At the individual level, challenge-induced changes in evenness correlated inversely with pre-challenge values of evenness. This correlation suggests a biologically germane relationship linking initial evenness and resistance to change (Wittebolle et al. 2009). However, caution is warranted since individuals with low initial evenness generally increased after LPS challenge (6/8 below-average individuals showed increases) and individuals with high initial evenness generally decreased (6/7 above-average individuals showed decreases). Consequently, these results suggest a statistical artifact, regression to the mean (RTM), which “can make natural [random] variation in repeated data look like real change” (Barnett et al. 2005). RTM occurs when measurements further from the mean are followed by measurements closer to the mean. It should be stressed that the identification of RTM at our data analysis stage does not negate the difference between the lysozyme-treated and control groups in the current study. That said, using mean values calculated from two or more baseline swabs could help eliminate RTM in future studies (Barnett et al. 2005).
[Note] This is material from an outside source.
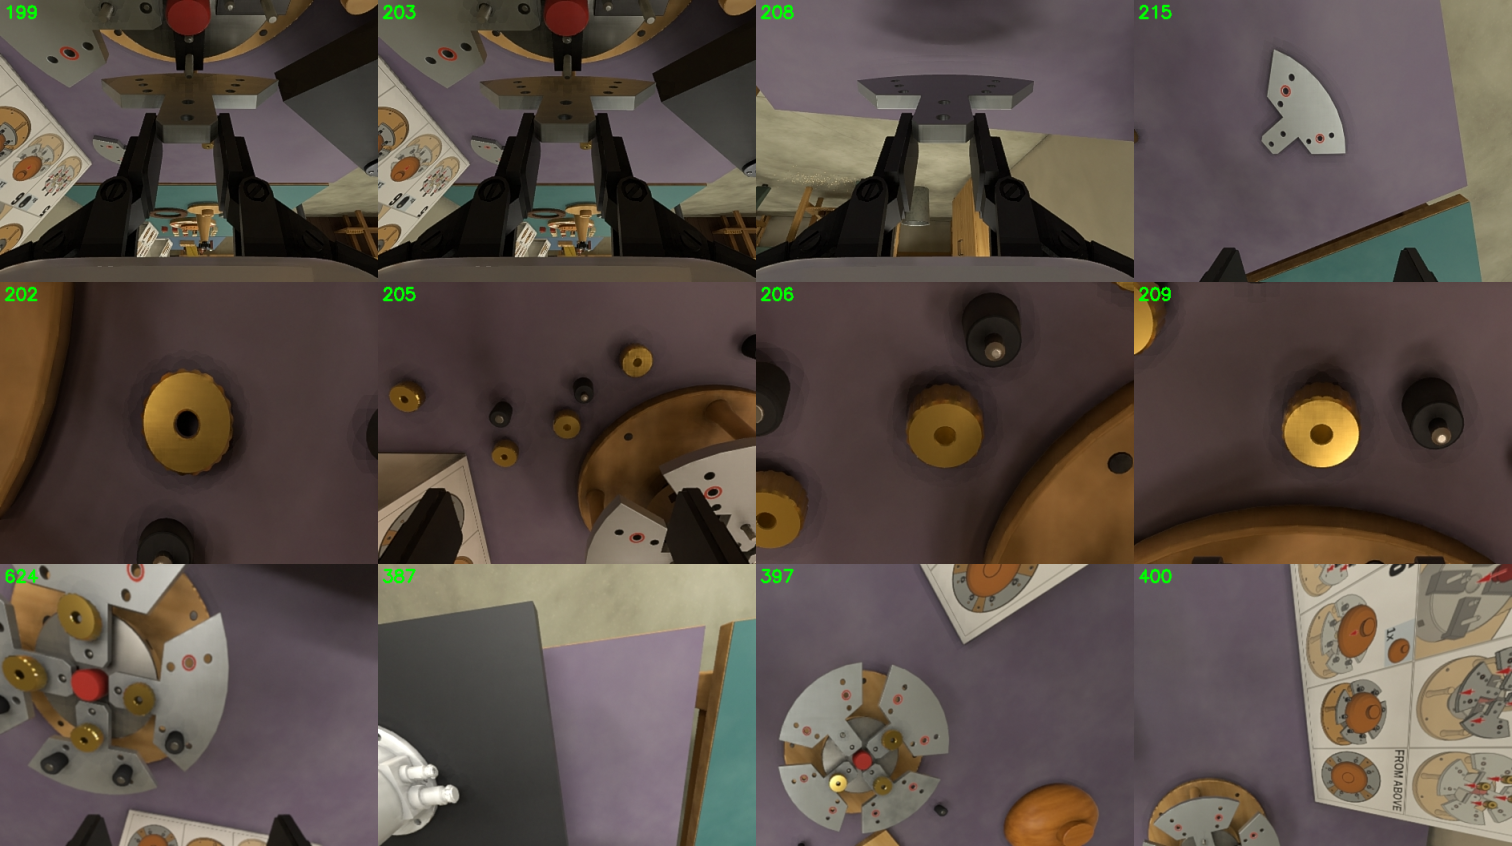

Measurement error can contribute to RTM, yet the high repeatability of evenness suggests that our swab technique is capable of reliably capturing this facet of bacterial assemblages in the cloaca. However, the extremely low repeatabilities of richness and diversity raise concerns about the technique and could help explain the lack of experimental effects. The need to investigate the repeatability of bird-associated bacterial assemblages has been identified previously (Klomp et al. 2008). Such investigations should consider methodological factors (i.e., measurement error) and biological ones, such as transit within birds or transmission between birds (Klomp et al. 2008). Nevertheless, our study sets the stage for future studies of repeatability and more generally suggests that acute and systemic changes in avian physiology can interact to influence bacterial assemblages in the cloaca.